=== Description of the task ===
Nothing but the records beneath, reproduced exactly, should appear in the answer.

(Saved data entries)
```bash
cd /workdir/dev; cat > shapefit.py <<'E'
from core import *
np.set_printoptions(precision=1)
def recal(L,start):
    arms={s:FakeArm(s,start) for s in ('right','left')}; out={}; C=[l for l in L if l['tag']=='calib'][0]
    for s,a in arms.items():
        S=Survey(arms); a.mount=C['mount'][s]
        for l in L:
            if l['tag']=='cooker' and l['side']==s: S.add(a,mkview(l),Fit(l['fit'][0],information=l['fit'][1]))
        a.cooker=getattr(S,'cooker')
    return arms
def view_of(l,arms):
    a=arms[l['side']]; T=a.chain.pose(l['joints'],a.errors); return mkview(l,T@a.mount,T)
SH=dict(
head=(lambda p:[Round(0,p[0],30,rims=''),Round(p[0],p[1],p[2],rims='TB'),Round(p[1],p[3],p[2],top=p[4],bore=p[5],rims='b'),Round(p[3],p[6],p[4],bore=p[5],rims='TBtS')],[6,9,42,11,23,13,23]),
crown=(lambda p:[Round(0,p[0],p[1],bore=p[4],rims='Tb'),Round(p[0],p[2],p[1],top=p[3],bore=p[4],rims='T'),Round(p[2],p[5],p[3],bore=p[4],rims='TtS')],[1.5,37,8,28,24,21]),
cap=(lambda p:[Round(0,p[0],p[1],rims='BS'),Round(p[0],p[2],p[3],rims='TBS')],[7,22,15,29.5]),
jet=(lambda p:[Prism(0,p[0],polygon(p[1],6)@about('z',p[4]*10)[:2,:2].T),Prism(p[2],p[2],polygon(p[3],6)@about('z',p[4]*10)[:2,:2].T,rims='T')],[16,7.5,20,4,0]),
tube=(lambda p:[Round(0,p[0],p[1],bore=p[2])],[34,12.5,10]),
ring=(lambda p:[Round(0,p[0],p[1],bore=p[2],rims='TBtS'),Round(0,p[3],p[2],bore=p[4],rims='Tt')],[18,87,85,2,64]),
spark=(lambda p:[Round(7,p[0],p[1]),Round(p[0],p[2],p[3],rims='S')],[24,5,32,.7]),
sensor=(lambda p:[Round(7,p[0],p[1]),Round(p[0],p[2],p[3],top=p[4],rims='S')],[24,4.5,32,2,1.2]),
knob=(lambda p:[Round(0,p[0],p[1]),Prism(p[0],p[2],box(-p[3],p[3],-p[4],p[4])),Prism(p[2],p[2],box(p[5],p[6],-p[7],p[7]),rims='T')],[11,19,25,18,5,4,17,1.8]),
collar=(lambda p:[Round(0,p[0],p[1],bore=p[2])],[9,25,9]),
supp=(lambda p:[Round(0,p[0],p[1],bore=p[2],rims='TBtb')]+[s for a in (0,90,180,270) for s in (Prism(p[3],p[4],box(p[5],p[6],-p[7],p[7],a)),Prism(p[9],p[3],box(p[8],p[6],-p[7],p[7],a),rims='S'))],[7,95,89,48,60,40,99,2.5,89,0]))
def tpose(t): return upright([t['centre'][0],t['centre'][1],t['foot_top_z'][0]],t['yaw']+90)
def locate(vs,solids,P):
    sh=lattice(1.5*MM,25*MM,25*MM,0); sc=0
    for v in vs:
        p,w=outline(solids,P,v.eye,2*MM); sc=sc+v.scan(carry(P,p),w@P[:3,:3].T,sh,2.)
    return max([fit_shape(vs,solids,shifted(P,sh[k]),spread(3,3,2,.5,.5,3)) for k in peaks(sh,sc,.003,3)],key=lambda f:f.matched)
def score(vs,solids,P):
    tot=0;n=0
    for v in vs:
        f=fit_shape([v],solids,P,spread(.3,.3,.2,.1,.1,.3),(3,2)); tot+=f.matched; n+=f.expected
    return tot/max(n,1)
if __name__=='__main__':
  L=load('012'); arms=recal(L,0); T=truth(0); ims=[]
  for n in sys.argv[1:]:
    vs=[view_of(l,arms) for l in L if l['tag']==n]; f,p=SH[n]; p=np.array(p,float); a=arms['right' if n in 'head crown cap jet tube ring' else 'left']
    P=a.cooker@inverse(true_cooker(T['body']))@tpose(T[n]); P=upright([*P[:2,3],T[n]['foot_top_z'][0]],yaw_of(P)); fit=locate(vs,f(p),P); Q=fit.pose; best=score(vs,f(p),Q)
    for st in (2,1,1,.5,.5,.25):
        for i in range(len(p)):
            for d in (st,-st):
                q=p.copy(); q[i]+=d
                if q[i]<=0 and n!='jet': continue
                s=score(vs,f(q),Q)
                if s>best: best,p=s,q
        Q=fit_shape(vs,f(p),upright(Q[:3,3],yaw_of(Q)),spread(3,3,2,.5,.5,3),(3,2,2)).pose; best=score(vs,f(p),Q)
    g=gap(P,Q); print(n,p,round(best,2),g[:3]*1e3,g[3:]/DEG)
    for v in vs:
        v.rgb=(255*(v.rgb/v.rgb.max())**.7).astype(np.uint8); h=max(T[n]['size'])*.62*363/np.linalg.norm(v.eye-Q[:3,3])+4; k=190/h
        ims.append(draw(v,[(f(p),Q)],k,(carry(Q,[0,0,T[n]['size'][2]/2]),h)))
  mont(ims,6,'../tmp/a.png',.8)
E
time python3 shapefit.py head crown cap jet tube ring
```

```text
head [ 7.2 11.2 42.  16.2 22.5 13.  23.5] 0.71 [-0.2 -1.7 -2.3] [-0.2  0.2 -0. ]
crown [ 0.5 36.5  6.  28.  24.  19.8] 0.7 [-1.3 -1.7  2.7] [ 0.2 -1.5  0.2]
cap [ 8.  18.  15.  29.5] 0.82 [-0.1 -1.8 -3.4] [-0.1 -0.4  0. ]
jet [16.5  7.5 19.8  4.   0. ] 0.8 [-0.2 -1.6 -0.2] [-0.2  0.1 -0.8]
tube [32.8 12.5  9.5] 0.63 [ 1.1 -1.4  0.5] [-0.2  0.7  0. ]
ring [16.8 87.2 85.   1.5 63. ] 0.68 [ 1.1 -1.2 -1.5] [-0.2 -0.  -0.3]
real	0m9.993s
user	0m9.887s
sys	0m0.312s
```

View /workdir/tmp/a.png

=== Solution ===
```bash
cd /workdir/dev; cat > shapefit.py <<'E'
from core import *
np.set_printoptions(precision=1)
def recal(L,start):
    arms={s:FakeArm(s,start) for s in ('right','left')}; out={}; C=[l for l in L if l['tag']=='calib'][0]
    for s,a in arms.items():
        S=Survey(arms); a.mount=C['mount'][s]
        for l in L:
            if l['tag']=='cooker' and l['side']==s: S.add(a,mkview(l),Fit(l['fit'][0],information=l['fit'][1]))
        a.cooker=getattr(S,'cooker')
    return arms
def view_of(l,arms):
    a=arms[l['side']]; T=a.chain.pose(l['joints'],a.errors); return mkview(l,T@a.mount,T)
SH=dict(
head=(lambda p:[Round(0,p[0],30,rims=''),Round(p[0],p[1],p[2],rims='TB'),Round(p[1],p[3],p[2],top=p[4],bore=p[5],rims='b'),Round(p[3],p[6],p[4],bore=p[5],rims='TBtS')],[6,9,42,11,23,13,23]),
crown=(lambda p:[Round(0,p[0],p[1],bore=p[4],rims='Tb'),Round(p[0],p[2],p[1],top=p[3],bore=p[4],rims='T'),Round(p[2],p[5],p[3],bore=p[4],rims='TtS')],[1.5,37,8,28,24,21]),
cap=(lambda p:[Round(0,p[0],p[1],rims='BS'),Round(p[0],p[2],p[3],rims='TBS')],[7,22,15,29.5]),
jet=(lambda p:[Prism(0,p[0],polygon(p[1],6)@about('z',p[4]*10)[:2,:2].T),Prism(p[2],p[2],polygon(p[3],6)@about('z',p[4]*10)[:2,:2].T,rims='T')],[16,7.5,20,4,0]),
tube=(lambda p:[Round(0,p[0],p[1],bore=p[2])],[34,12.5,10]),
ring=(lambda p:[Round(0,p[0],p[1],bore=p[2],rims='TBtS'),Round(0,p[3],p[2],bore=p[4],rims='Tt')],[18,87,85,2,64]),
spark=(lambda p:[Round(7,p[0],p[1]),Round(p[0],p[2],p[3],rims='S')],[24,5,32,.7]),
sensor=(lambda p:[Round(7,p[0],p[1]),Round(p[0],p[2],p[3],top=p[4],rims='S')],[24,4.5,32,2,1.2]),
knob=(lambda p:[Round(0,p[0],p[1]),Prism(p[0],p[2],box(-p[3],p[3],-p[4],p[4])),Prism(p[2],p[2],box(p[5],p[6],-p[7],p[7]),rims='T')],[11,19,25,18,5,4,17,1.8]),
collar=(lambda p:[Round(0,p[0],p[1],bore=p[2])],[9,25,9]),
supp=(lambda p:[Round(0,p[0],p[1],bore=p[2],rims='TBtb')]+[s for a in (0,90,180,270) for s in (Prism(p[3],p[4],box(p[5],p[6],-p[7],p[7],a)),Prism(p[9],p[3],box(p[8],p[6],-p[7],p[7],a),rims='S'))],[7,95,89,48,60,40,99,2.5,89,0]))
def tpose(t): return upright([t['centre'][0],t['centre'][1],t['foot_top_z'][0]],t['yaw']+90)
def locate(vs,solids,P):
    sh=lattice(1.5*MM,25*MM,25*MM,0); sc=0
    for v in vs:
        p,w=outline(solids,P,v.eye,2*MM); sc=sc+v.scan(carry(P,p),w@P[:3,:3].T,sh,2.)
    return max([fit_shape(vs,solids,shifted(P,sh[k]),spread(3,3,2,.5,.5,3)) for k in peaks(sh,sc,.003,3)],key=lambda f:f.matched)
def score(vs,solids,P):
    tot=0;n=0
    for v in vs:
        f=fit_shape([v],solids,P,spread(.3,.3,.2,.1,.1,.3),(3,2)); tot+=f.matched; n+=f.expected
    return tot/max(n,1)
if __name__=='__main__':
  L=load('012'); arms=recal(L,0); T=truth(0); ims=[]
  for n in sys.argv[1:]:
    vs=[view_of(l,arms) for l in L if l['tag']==n]; f,p=SH[n]; p=np.array(p,float); a=arms['right' if n in 'head crown cap jet tube ring' else 'left']
    P=a.cooker@inverse(true_cooker(T['body']))@tpose(T[n]); P=upright([*P[:2,3],T[n]['foot_top_z'][0]],yaw_of(P)); fit=locate(vs,f(p),P); Q=fit.pose; best=score(vs,f(p),Q)
    for st in (2,1,1,.5,.5,.25):
        for i in range(len(p)):
            for d in (st,-st):
                q=p.copy(); q[i]+=d
                if q[i]<=0 and n!='jet': continue
                s=score(vs,f(q),Q)
                if s>best: best,p=s,q
        Q=fit_shape(vs,f(p),upright(Q[:3,3],yaw_of(Q)),spread(3,3,2,.5,.5,3),(3,2,2)).pose; best=score(vs,f(p),Q)
    g=gap(P,Q); print(n,p,round(best,2),g[:3]*1e3,g[3:]/DEG)
    for v in vs:
        v.rgb=(255*(v.rgb/v.rgb.max())**.7).astype(np.uint8); h=max(T[n]['size'])*.62*363/np.linalg.norm(v.eye-Q[:3,3])+4; k=190/h
        ims.append(draw(v,[(f(p),Q)],k,(carry(Q,[0,0,T[n]['size'][2]/2]),h)))
  mont(ims,6,'../tmp/a.png',.8)
E
time python3 shapefit.py head crown cap jet tube ring
```

```text
head [ 7.2 11.2 42.  16.2 22.5 13.  23.5] 0.71 [-0.2 -1.7 -2.3] [-0.2  0.2 -0. ]
crown [ 0.5 36.5  6.  28.  24.  19.8] 0.7 [-1.3 -1.7  2.7] [ 0.2 -1.5  0.2]
cap [ 8.  18.  15.  29.5] 0.82 [-0.1 -1.8 -3.4] [-0.1 -0.4  0. ]
jet [16.5  7.5 19.8  4.   0. ] 0.8 [-0.2 -1.6 -0.2] [-0.2  0.1 -0.8]
tube [32.8 12.5  9.5] 0.63 [ 1.1 -1.4  0.5] [-0.2  0.7  0. ]
ring [16.8 87.2 85.   1.5 63. ] 0.68 [ 1.1 -1.2 -1.5] [-0.2 -0.  -0.3]
real	0m9.993s
user	0m9.887s
sys	0m0.312s
```

View /workdir/tmp/a.png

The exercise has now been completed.